As internações pelo SUS, no entanto, ao invés de crescerem, reduziram-se! E isso em números absolutos! Em 2006, o SUS demonstrou a capacidade de atender apenas 11 milhões 316 mil pacientes que recorreram à internação hospitalar. São quase 3 milhões 300 mil internações a menos do que 14 anos antes! Relativamente ao contingente populacional, a redução no número de internações foi de quase 40%! Caiu de 9,81% da população para apenas 6,06%!

É importante ter em mente, ainda, que, até os dias atuais, apenas 20% dos brasileiros dispõem de planos de saúde para assistência médica e hospitalar. Em vista disso, é possível estimar que o deficit de vagas disponíveis para internações pelo SUS atingiu a assustadora marca potencial de sete milhões de pacientes!

Independentemente desses números, Senhoras e Senhores Senadores, as imagens rotineiramente exibidas pela televisão das filas de pacientes aguardando atendimento, bem como as notícias freqüentemente divulgadas de pessoas que vão a óbito sem obterem socorro médico evidenciam, de modo incontestável, que a atual conjuntura da saúde pública no Brasil exige providências urgentes.

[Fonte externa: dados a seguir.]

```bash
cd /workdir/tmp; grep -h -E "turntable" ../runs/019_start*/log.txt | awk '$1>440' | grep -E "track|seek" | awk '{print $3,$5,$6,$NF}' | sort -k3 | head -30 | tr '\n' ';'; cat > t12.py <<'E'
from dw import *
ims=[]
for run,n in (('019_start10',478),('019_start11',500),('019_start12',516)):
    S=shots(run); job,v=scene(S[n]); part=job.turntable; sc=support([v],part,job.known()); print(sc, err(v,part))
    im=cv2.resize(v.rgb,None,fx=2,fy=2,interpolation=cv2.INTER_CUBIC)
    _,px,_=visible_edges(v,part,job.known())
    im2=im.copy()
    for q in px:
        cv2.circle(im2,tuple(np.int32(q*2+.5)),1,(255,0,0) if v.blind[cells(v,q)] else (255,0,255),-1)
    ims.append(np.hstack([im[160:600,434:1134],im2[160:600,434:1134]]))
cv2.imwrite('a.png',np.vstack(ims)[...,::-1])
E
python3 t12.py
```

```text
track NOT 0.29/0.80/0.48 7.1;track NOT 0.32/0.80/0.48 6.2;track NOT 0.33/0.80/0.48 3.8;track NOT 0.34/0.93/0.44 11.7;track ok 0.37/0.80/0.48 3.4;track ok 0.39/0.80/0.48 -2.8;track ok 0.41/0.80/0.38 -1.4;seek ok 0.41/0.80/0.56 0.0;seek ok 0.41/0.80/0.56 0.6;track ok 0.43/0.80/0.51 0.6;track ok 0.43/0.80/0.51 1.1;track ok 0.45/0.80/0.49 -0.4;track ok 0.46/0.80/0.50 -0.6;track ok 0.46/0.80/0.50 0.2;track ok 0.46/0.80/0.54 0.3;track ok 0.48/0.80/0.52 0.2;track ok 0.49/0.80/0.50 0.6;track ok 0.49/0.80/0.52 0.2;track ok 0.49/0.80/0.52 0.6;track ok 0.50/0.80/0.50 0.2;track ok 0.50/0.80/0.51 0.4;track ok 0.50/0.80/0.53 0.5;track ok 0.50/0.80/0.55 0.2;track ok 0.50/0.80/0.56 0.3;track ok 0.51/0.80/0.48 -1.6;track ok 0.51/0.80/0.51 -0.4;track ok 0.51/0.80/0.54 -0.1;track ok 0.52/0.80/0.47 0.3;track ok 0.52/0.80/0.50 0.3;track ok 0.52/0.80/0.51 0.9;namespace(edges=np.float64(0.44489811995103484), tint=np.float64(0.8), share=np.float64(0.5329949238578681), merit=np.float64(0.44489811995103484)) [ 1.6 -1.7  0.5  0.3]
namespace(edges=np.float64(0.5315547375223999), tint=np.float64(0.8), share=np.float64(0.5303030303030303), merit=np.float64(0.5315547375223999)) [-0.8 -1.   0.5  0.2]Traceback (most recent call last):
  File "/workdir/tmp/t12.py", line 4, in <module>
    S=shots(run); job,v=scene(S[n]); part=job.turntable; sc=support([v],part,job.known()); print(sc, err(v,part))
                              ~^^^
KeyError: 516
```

Há consenso quanto à necessidade de imediato aumento de investimentos no Sistema Único de Saúde. Inexiste qualquer dúvida, outrossim, de que os preços de serviços fixados pela Tabela do SUS são insuficientes para remunerar adequadamente os serviços contratados, fazendo com que os hospitais sujeitos a esses níveis de remuneração encontrem-se na UTI, sob o ponto de vista da sua saúde financeira.

A situação da saúde pública brasileira não está, portanto, carecendo de diagnóstico. É fato consumado que o Sistema Único de Saúde precisa de tratamento. Deixando, agora, de lado as metáforas de inspiração médica, o SUS precisa de uma profunda reforma, na qual se priorize a urgente necessidade de realinhar os preços pelos quais o Sistema remunera os serviços prestados pela rede privada de saúde.

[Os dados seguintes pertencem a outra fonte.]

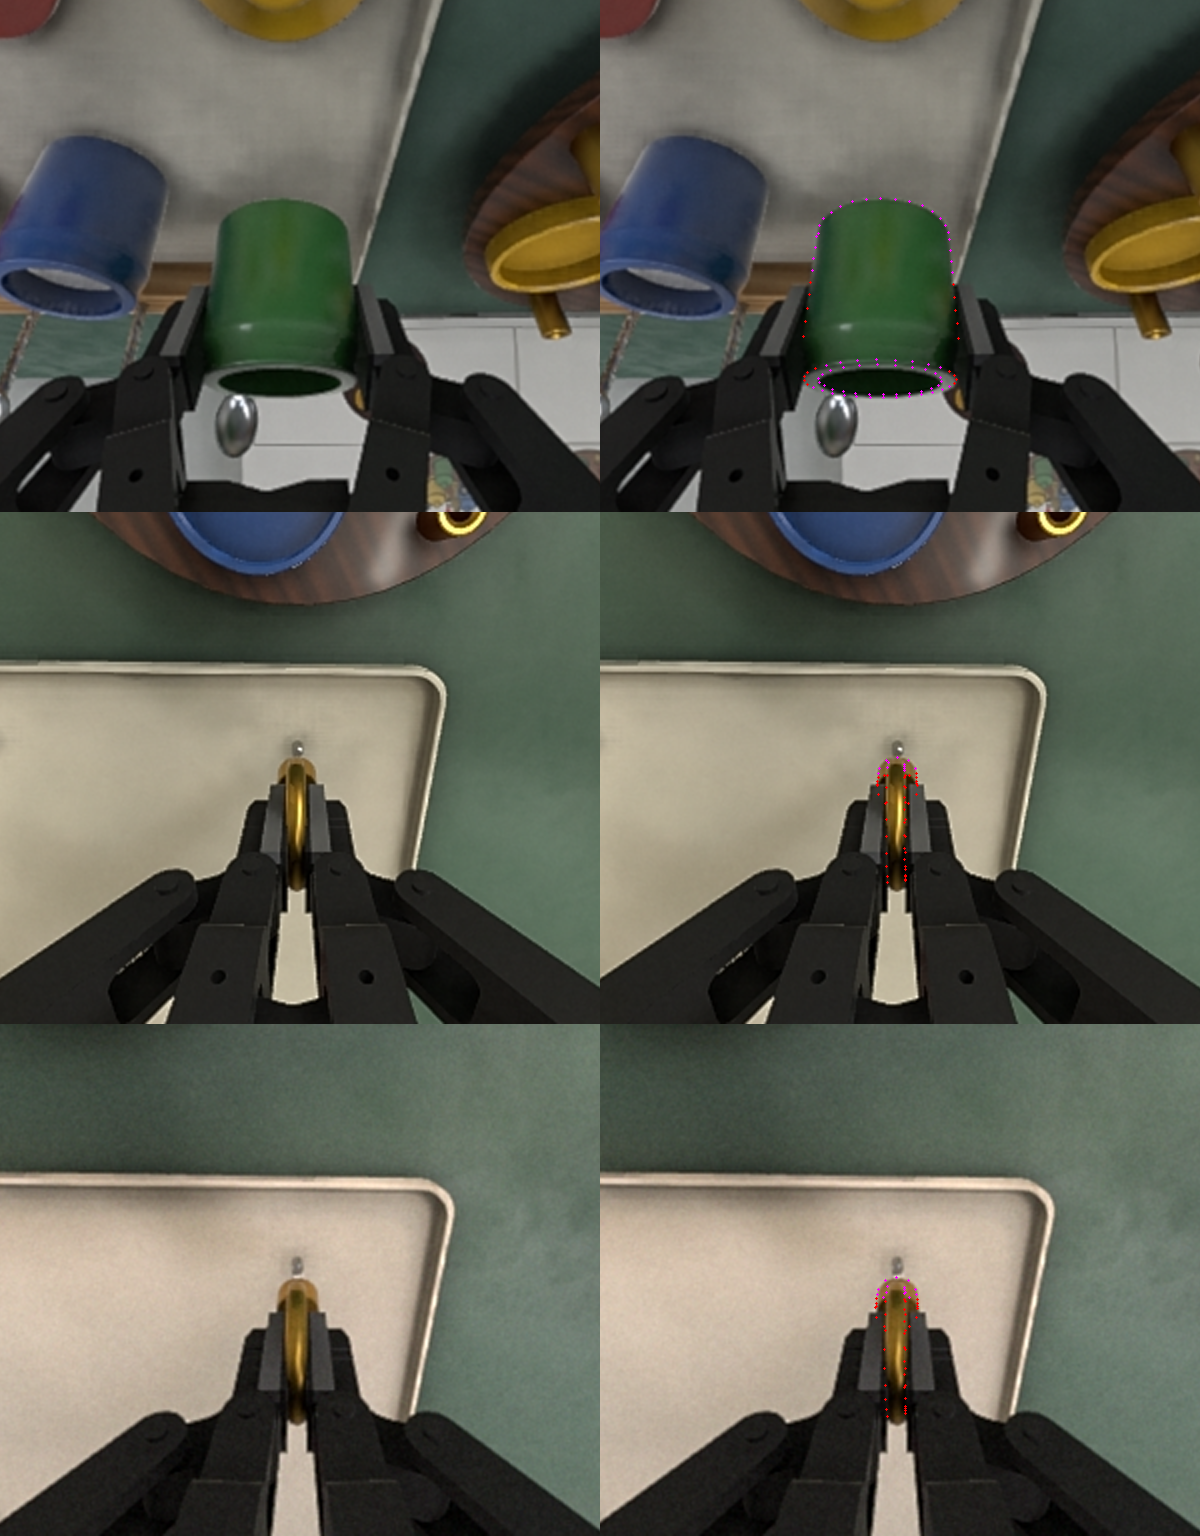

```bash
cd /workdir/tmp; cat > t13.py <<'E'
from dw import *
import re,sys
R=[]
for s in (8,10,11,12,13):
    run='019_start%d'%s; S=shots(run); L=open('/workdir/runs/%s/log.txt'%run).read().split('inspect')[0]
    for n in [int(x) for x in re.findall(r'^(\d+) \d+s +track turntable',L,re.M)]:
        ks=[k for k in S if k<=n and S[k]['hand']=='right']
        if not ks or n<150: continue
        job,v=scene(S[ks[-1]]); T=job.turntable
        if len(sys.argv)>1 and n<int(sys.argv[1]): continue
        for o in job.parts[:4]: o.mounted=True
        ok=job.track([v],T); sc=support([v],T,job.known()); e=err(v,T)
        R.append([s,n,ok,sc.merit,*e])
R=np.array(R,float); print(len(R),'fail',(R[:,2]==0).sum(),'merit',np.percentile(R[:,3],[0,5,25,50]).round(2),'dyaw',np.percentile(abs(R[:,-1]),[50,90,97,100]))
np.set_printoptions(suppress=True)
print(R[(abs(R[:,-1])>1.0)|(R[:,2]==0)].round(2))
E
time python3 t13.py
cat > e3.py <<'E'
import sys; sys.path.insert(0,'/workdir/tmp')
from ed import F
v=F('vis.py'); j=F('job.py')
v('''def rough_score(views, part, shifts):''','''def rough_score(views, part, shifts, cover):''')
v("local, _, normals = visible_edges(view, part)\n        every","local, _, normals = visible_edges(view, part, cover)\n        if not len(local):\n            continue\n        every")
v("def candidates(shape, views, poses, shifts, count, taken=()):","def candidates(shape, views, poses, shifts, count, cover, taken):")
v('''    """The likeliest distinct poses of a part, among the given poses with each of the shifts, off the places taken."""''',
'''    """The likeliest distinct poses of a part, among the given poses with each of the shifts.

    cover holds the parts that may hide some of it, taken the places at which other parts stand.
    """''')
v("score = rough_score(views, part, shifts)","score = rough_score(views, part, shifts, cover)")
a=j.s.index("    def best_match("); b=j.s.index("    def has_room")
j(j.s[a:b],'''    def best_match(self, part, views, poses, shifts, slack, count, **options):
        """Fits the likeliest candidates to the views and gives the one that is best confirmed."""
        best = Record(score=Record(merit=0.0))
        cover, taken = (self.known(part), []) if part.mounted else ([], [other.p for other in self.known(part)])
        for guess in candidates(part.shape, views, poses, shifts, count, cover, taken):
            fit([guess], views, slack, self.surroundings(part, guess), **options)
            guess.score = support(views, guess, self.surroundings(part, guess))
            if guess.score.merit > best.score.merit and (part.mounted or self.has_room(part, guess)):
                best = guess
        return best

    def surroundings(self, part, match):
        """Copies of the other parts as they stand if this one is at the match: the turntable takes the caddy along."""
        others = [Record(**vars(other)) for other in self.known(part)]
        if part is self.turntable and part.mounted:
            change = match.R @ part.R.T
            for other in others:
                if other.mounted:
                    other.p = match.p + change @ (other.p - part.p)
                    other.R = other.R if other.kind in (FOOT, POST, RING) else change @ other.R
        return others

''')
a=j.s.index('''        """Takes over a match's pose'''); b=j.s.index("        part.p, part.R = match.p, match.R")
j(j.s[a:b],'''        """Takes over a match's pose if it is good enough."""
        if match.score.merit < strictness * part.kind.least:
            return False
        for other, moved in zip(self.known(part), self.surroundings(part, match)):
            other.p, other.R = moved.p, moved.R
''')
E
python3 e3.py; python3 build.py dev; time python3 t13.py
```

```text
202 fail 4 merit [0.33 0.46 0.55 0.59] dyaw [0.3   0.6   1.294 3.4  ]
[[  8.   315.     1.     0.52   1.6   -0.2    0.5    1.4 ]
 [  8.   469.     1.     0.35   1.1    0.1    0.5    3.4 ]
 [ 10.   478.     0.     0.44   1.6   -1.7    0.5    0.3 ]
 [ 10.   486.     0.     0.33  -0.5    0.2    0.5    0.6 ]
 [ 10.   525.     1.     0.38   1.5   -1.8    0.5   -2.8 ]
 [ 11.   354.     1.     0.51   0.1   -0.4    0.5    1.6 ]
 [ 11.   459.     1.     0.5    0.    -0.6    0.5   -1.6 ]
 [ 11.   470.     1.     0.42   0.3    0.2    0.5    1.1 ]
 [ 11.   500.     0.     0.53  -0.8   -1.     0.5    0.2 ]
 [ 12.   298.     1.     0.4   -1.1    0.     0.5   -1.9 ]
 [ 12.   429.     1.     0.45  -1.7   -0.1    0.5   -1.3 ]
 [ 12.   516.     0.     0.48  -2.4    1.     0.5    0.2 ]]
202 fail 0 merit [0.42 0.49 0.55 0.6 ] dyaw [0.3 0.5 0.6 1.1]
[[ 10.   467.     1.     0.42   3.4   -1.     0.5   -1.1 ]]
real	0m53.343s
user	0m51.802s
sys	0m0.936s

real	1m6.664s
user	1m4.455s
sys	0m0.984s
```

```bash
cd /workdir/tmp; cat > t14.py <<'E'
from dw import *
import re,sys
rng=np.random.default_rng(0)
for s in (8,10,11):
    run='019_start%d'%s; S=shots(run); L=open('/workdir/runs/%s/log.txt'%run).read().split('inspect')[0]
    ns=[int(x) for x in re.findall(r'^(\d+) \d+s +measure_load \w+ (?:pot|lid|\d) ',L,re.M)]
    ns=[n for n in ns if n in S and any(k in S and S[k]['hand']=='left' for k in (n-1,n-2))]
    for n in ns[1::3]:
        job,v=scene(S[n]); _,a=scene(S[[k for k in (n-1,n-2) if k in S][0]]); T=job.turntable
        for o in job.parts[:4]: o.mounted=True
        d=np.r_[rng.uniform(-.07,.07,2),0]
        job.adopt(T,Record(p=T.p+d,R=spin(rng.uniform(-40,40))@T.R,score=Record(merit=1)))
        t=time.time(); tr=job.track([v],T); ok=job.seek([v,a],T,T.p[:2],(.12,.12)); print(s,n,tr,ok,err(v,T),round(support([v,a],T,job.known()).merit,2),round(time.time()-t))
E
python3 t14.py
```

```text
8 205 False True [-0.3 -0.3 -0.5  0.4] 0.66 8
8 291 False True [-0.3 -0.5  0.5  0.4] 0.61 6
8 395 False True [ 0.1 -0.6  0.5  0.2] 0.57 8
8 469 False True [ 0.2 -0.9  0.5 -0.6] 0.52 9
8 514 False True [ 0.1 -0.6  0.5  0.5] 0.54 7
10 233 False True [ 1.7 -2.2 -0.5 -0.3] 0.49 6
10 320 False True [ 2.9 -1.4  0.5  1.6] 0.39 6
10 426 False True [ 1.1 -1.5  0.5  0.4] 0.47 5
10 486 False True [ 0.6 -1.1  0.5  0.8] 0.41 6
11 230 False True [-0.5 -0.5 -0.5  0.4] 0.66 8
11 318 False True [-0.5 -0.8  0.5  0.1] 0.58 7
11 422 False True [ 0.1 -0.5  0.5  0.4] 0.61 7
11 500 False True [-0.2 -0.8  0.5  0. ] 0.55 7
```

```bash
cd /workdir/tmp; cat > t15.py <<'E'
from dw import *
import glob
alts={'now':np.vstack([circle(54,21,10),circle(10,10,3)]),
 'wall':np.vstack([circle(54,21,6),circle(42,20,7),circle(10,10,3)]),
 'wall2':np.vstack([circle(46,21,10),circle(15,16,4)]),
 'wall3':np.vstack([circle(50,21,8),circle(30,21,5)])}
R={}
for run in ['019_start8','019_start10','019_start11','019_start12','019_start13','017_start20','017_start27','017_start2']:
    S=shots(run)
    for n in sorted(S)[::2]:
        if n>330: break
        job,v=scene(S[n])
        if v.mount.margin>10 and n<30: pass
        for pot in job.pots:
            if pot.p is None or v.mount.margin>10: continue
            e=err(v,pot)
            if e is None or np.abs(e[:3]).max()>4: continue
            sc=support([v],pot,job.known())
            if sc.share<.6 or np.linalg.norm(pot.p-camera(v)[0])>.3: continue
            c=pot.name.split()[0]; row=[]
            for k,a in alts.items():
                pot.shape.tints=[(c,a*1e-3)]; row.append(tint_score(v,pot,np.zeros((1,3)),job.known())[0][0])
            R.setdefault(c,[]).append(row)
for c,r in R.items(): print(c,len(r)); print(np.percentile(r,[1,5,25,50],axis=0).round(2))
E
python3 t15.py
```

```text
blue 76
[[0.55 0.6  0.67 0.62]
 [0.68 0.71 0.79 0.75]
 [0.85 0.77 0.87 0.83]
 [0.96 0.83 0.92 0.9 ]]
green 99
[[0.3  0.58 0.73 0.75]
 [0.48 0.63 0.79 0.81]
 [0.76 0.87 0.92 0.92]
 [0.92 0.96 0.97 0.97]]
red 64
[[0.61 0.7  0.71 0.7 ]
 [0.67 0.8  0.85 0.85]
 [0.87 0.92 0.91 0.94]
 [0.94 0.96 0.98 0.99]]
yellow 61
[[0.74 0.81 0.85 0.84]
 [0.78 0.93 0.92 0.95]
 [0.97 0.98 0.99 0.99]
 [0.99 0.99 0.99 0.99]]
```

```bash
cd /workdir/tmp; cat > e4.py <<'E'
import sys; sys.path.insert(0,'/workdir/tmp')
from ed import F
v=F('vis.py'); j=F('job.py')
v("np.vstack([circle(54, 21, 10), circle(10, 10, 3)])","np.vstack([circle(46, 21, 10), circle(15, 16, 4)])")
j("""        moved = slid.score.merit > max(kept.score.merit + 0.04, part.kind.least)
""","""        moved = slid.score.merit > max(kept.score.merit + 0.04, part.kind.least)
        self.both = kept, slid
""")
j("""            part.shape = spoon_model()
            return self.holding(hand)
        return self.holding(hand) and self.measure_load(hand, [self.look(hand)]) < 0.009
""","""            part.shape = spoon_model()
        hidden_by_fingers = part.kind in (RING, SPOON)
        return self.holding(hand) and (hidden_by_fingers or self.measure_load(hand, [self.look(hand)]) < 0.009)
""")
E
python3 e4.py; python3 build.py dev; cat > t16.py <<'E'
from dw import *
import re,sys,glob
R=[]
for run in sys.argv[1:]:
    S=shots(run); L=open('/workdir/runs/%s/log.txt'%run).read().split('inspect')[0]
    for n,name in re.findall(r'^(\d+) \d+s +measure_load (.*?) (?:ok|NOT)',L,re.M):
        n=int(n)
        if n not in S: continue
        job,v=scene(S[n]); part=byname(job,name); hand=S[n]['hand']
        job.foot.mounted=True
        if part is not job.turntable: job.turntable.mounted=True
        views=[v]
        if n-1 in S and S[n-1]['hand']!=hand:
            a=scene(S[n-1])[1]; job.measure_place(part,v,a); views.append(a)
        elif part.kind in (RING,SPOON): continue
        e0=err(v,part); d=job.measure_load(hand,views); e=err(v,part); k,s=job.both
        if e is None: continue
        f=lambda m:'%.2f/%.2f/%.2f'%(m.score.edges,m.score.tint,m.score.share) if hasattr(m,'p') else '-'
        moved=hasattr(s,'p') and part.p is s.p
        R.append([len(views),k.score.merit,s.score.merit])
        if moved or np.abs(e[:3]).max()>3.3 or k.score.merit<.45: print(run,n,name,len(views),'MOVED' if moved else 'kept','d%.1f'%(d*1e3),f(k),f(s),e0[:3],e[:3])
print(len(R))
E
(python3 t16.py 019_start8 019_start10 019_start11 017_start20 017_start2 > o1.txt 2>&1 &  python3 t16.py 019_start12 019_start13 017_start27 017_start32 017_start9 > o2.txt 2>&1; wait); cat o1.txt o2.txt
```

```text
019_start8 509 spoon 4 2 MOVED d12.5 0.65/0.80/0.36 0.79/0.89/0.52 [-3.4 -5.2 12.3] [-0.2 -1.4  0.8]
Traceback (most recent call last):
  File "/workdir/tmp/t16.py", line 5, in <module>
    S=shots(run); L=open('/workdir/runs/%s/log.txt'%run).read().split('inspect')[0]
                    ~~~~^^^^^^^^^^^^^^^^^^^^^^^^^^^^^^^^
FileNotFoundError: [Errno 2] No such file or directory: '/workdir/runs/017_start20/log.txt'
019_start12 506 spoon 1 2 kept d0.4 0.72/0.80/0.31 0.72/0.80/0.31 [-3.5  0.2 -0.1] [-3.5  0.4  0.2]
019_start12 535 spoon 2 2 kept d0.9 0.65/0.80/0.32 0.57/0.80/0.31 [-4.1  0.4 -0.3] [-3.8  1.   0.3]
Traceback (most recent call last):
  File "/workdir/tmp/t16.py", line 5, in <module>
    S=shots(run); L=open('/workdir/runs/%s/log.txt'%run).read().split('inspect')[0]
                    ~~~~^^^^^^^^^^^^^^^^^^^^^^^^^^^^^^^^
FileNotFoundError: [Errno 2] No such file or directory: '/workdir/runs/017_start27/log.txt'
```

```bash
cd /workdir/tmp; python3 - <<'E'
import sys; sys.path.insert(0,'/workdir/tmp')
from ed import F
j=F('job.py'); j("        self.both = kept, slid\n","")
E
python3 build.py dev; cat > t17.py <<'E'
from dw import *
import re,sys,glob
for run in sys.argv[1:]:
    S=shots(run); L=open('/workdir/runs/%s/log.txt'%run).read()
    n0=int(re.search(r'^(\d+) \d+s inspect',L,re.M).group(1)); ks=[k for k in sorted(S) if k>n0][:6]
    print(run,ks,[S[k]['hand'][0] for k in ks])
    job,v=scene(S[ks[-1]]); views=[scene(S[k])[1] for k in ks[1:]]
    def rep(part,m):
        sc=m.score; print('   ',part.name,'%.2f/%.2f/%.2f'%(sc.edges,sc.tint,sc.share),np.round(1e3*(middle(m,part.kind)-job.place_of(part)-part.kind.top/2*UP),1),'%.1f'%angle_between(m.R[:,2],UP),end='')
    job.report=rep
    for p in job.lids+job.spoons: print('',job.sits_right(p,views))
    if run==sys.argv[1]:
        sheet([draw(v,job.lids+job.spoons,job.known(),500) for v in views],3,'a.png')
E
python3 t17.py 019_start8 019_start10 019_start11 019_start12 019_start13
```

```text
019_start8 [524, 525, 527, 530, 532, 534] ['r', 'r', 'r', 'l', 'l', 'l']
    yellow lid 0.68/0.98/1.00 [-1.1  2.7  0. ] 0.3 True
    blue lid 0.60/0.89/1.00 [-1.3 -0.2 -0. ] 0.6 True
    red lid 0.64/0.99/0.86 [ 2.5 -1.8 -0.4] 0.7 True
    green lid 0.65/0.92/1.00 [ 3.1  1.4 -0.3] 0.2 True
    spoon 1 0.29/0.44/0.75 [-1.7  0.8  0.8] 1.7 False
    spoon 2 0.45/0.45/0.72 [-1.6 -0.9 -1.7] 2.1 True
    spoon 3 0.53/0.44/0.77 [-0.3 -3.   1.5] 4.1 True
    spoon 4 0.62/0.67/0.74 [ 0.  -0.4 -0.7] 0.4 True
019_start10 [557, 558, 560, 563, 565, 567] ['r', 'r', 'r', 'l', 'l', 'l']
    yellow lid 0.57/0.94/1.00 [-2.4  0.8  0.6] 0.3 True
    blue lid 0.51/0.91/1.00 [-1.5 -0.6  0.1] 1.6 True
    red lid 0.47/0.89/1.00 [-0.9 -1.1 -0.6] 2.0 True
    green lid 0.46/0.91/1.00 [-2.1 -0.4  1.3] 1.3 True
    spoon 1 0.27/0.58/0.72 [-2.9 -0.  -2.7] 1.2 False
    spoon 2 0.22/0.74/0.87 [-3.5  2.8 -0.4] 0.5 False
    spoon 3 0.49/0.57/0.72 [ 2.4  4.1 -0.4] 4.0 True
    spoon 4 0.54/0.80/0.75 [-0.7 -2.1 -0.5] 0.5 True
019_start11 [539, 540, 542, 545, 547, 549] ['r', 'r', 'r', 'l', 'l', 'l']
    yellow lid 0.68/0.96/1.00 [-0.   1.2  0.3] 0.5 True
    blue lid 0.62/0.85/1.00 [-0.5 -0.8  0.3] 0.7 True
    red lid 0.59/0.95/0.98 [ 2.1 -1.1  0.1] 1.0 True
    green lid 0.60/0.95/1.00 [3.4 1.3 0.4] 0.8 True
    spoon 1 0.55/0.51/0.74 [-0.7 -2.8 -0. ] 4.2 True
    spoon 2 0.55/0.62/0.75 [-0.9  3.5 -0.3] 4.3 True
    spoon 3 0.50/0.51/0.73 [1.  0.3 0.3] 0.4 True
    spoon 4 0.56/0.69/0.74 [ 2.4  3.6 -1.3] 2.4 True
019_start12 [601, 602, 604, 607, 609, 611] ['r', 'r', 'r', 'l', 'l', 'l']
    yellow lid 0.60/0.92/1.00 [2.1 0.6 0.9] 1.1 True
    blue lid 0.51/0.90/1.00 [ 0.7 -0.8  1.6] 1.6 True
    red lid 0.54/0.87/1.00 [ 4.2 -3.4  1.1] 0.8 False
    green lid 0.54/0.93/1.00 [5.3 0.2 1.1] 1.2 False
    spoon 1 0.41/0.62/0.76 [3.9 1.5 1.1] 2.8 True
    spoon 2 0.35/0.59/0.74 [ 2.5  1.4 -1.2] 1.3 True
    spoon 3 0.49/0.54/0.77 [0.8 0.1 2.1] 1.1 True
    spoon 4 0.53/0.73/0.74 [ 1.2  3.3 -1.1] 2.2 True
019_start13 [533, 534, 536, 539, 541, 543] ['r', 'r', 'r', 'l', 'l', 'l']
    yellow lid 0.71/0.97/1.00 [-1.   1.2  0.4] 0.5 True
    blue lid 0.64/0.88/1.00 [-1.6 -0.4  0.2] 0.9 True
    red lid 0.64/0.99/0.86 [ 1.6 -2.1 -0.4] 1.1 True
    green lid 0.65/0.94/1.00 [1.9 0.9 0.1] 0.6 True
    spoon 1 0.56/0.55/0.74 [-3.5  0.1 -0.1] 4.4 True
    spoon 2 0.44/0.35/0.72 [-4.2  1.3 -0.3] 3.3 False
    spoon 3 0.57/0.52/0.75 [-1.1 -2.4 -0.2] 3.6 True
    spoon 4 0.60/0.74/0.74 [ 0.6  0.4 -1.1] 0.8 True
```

Sr. Presidente, Srªs e Srs. Senadores, as ações e os serviços de saúde executados pelas entidades filantrópicas são, hoje, essenciais para a consecução dos objetivos do SUS. A rede de hospitais filantrópicos brasileira possui cerca de 2.100 unidades nos 27 Estados da Federação. Emprega mais de 450 mil funcionários; oferece atividades para 140 mil médicos autônomos. Realiza 150 milhões de atendimentos ambulatoriais e 40% do total de internações para o SUS, por ano. Dos 450 mil leitos hospitalares de que o SUS dispõe, 150 mil estão nessas entidades. Muitos dos hospitais filantrópicos são unidades de excelência e de referência para as redes de que participam.

Não se pode esquecer, ademais, que 56% das cidades brasileiras dependem exclusivamente das unidades hospitalares de natureza filantrópica, possuindo 40% dessas cidades população de até 20 mil habitantes.

Em vista de tudo isso, é simplesmente inconcebível fechar as portas para uma parceria de tamanha dimensão, vinculando essa relação mútua de interesses a uma norma legal esdrúxula, que impõe a condição unilateral de atendimento mínimo de 60% de pacientes do SUS para que os hospitais possam manter o status jurídico de entidades filantrópicas.

Embora a arrecadação das contribuições sociais pelo Governo Federal venha-se ampliando vigorosamente, o que se verifica nos cofres do SUS é uma gradual diminuição comparativa da disponibilidade de recursos.

Criada com o propósito específico de financiamento da saúde pública, a CPMF cumpriu rigorosamente seus princípios de constituição apenas nos três exercícios iniciais de arrecadação. A partir do exercício fiscal de 2000, os recursos obtidos com a sua cobrança passaram a ser desviados para cobertura de outras despesas governamentais, fazendo com que, no ano passado, a importância financeira alocada para o financiamento do SUS representasse apenas 68% da sua arrecadação.

No período de dez anos entre 1997 e 2006, a evolução da arrecadação da CPMF foi de nada menos que 118%, representando um aporte adicional de recursos de 17 bilhões e 400 milhões de reais, em valores atualizados. No entanto, o volume de recursos públicos destinados para remunerar as internações de pacientes do SUS manteve-se praticamente estagnado no mesmo período: em 1997, o Governo Federal destinou para essa finalidade, em valores atualizados para o último dia 31 de dezembro, a importância de 6 bilhões 850 milhões de reais; em 2006, para idêntica finalidade, foram investidos apenas 7 bilhões de reais, o que significa dizer que houve um acréscimo real de investimentos de míseros 2,2% nesse longo período.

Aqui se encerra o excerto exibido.